In this study, the FD values of different ROIs of individuals on the same side were significantly different from each other. When the FD values of all individuals were examined, it was seen that the FD values calculated from the ramus region were the highest and the FD values calculated from the regions with missing teeth were the lowest. A larger FD indicates a denser and less porous trabeculae [32]. According to this information, it can be said that among the regions examined in this study, the trabecular complexity in the ramus region is higher than in other areas. In addition, Yaşar and Akgünlü [37] observed that the differences in occlusal forces occurring in the dental and edentulous areas during chewing caused some changes in the trabecular bone structure, resulting in lower FD in the dental areas. In this study, fractal values obtained from structures adjacent to the dentulous regions were lower.
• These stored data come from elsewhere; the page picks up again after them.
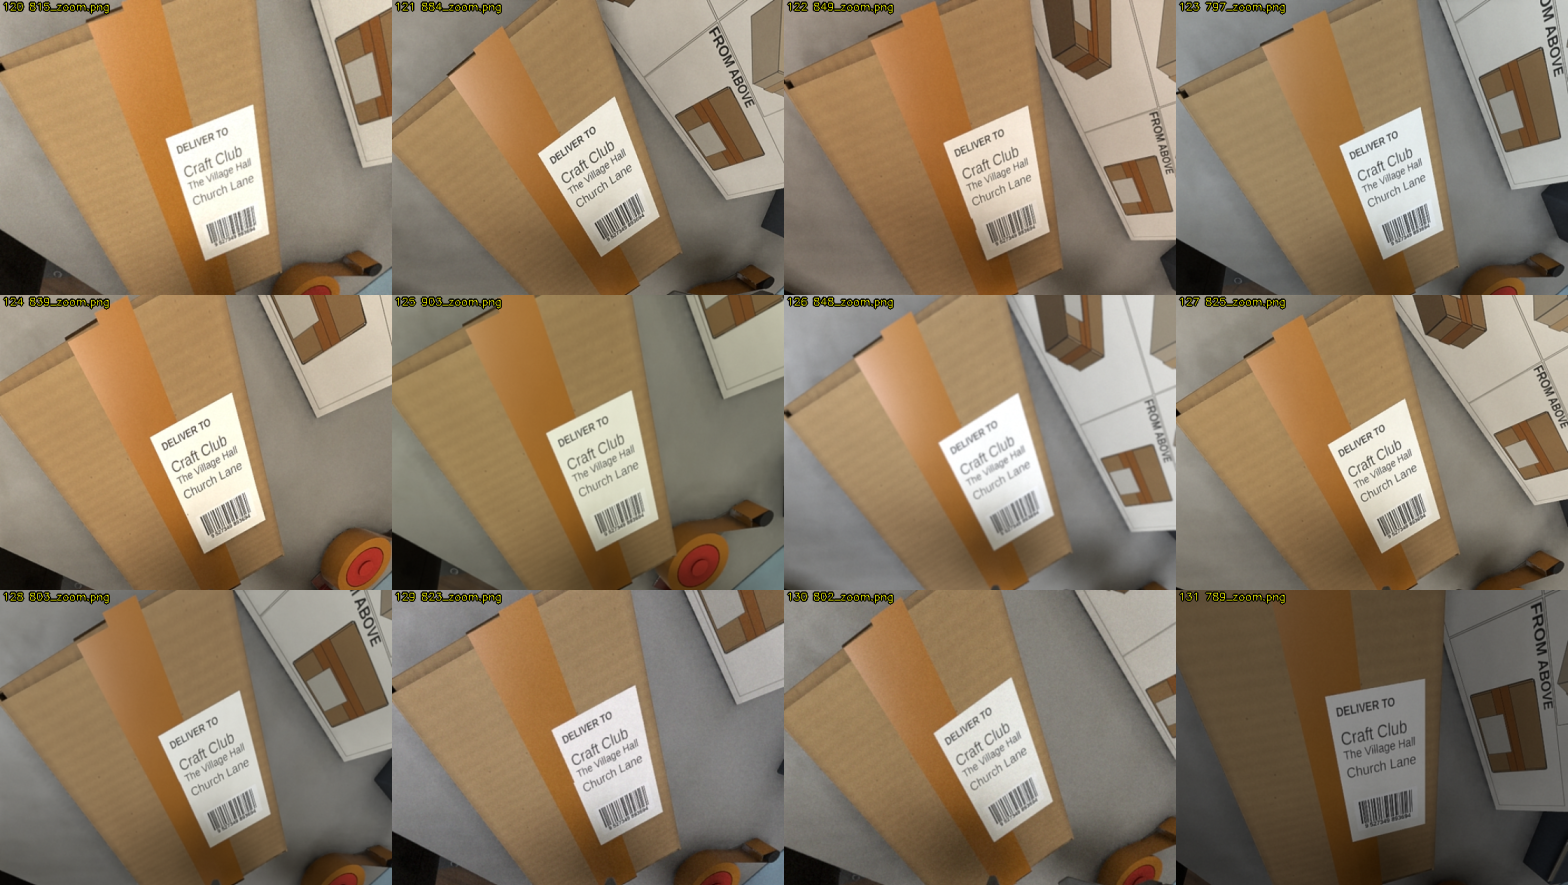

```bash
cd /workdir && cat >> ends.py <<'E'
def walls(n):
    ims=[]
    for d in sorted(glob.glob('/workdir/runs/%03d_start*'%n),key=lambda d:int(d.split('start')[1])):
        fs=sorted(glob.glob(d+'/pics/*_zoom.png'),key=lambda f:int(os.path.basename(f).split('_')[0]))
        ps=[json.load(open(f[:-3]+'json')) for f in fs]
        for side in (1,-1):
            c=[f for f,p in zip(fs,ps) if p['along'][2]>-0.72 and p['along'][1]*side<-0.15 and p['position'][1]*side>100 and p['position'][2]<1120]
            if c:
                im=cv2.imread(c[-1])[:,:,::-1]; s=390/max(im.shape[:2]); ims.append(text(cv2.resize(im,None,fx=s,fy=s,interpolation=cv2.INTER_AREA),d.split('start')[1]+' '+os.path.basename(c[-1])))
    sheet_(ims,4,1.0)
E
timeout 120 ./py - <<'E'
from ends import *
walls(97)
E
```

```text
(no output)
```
Consistent with our result, there are studies in the literature that indicate that there are differences in fractal dimensions of ROIs evaluated on the same side, as well as in studies conducted in the same regions [37, 39, 40, 44].
The number of studies evaluating FD is high in the literature. While it was stated that FD was higher in patients using bisphosphonates [46], the FD values of patients with sickle cell anemia [43] and chronic renal failure were found to be lower than healthy subjects. In this study, the FD value of the hypodontia group was found to be significantly lower than that of the healthy group (p<0.05). There was only one study in the literature evaluating the effect of hypodontia on trabecular bone [18]. In this study, Creton et al. [18]. investigated possible bone structure changes due to hypodontia with fractal analysis and other radiographic measurements and reported that there was no significant difference between the groups. However, they observed a greater FD when the number of missing teeth increased. The difference between Creton et al. [18] and us may be due to the fact that they used the caliper method when calculating fractal dimension values in their study and classified tooth deficiency as hypodontia, oligodontia or dental agenesis. In addition, similar to this study, Creton et al. [18] also included only individuals with left mandibular second premolar agenesis.
The limitation of the current study is that only one missing tooth was evaluated in the study groups and the sample size was small. In future studies, the number of patients should be increased and edentulous status should be evaluated. In addition, studies that include both cortical bone and trabecular bone in a wider age range can be done by categorizing missing tooth cases.